Die Oktoberfestmusik stammt von Karl Bartos, ehemals Kraftwerk, der auch einige meiner Videosequenzen bei seiner Bühnenshow eingesetzt hat. Beim Berliner Hauptbahnhof habe ich eine eigene algorithmische Komposition verwendet. Da habe ich die Nachkommastellen der Zahl Pi in eine Tonleiter verwandelt und das kompositorisch eingesetzt.
I want. from J. Scriba on Vimeo.
Ihre Videos sind aber kein klassischer Zeitraffer, oder?
Das klassische Timelapse reiht ja Belichtungen aneinander. Ich arbeite mit Verschlusszeiten, die genau so lang sind wie der Abstand zwischen den Bildern. So dass jedes Bild keine Momentaufnahme ist, sondern den Prozess über einen bestimmten Zeitraum – ein oder zwei Sekunden – festhält. Dadurch entsteht ein eigentümlicher Kontrast zwischen der Bewegung der Objekte und den statischen Elementen wie Architektur. Das ist ja auch wieder das visuelle Ergebnis eines Vermessungsprozesses, nämlich der Quantisierung der Zeit in Abschnitte – die der Verschlusszeit. Erstaunlicherweise scheinen ja die meisten Leute, die Zeitrafferaufnahmen machen, diesen Aspekt gar nicht zu berücksichtigen. Das sind serielle Bilder, und diese Effekte des Verwischens kommen nur – quasi ungewollt – bei Nachtaufnahmen vor.
Sie benutzen dann wohl einen Graufilter?
Ja, genau. Und ich vergewaltige meine Kamera, indem ich die Serienbildfunktion benutze, aber die eingebaute Begrenzung auf etwa 200 Bilder umgehe. Und die Kamera wird auch richtig heiß dabei! Wenn ich im Abstand von einer Sekunde ein Bild aufnehme, dann wird das auch eine Sekunde lang belichtet. Eigentlich ist also die Kamera permanent an. Und dafür ist sie nicht gemacht.
Für diese Überlistung braucht man aber wahrscheinlich ein abgeschlossenes Physikstudium.
Das ist relativ simple Elektronikbastelei. Ausschlaggebend war eher, zu merken, dass es nicht gleichgültig ist, mit welcher Verschlusszeit ich belichte.

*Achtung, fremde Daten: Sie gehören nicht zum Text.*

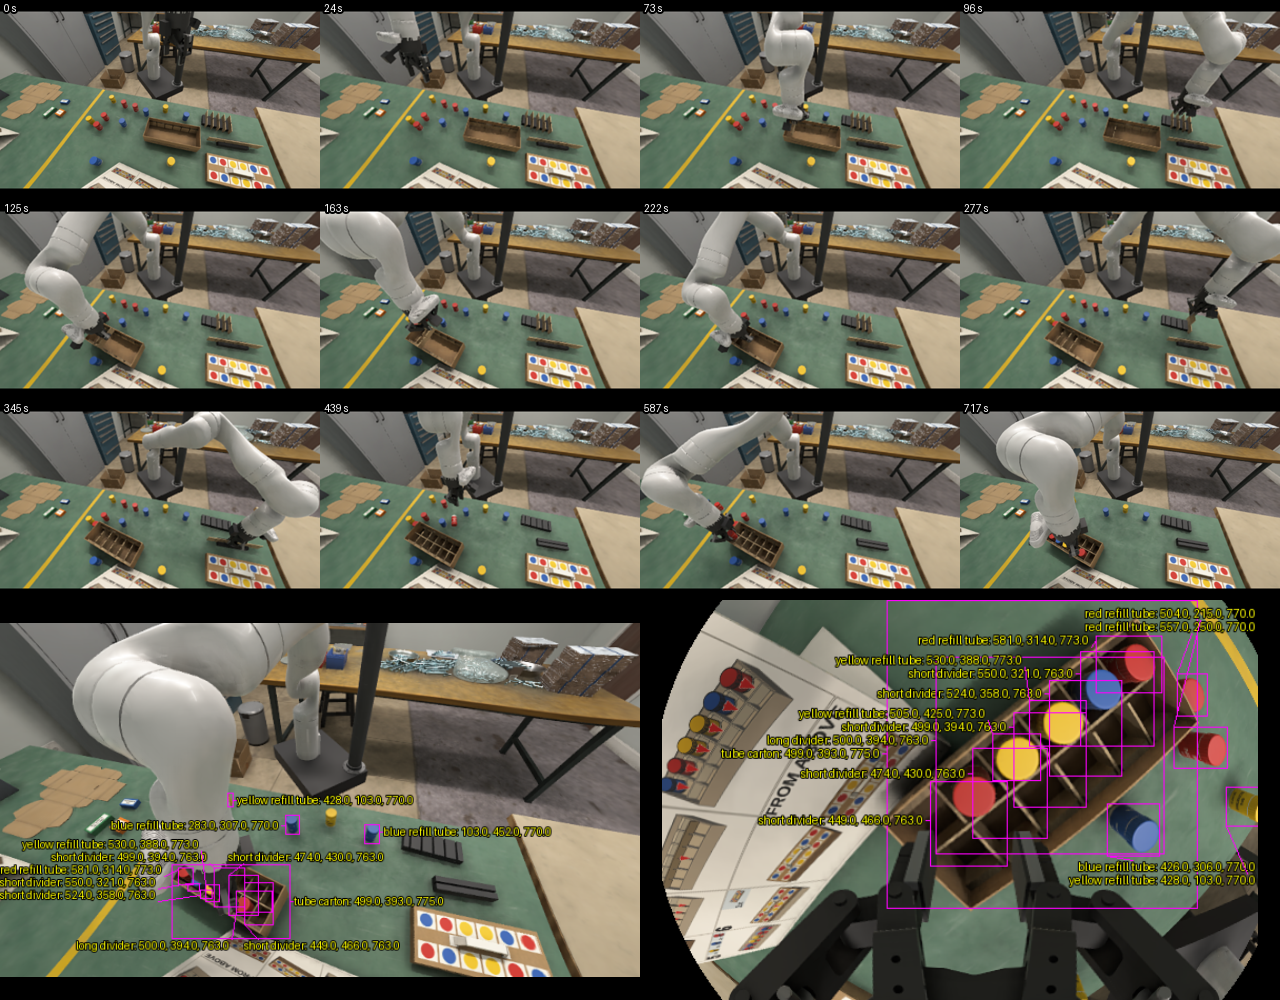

Medienkünstler Jürgen Scriba, 1969 in El Paso, USA geboren, ist promovierter Physiker, war Wissenschaftsredakteur bei den Magazinen „Focus“ und „Spiegel“ sowie Mitbegründer einer Biotechfirma. Derzeit lebt er mit seiner Familie in Ochsenfurt und rettet von dort aus Orgeln. Er ist Geschäftsführer der DFA Deutsche Fotografische Akademie e.V.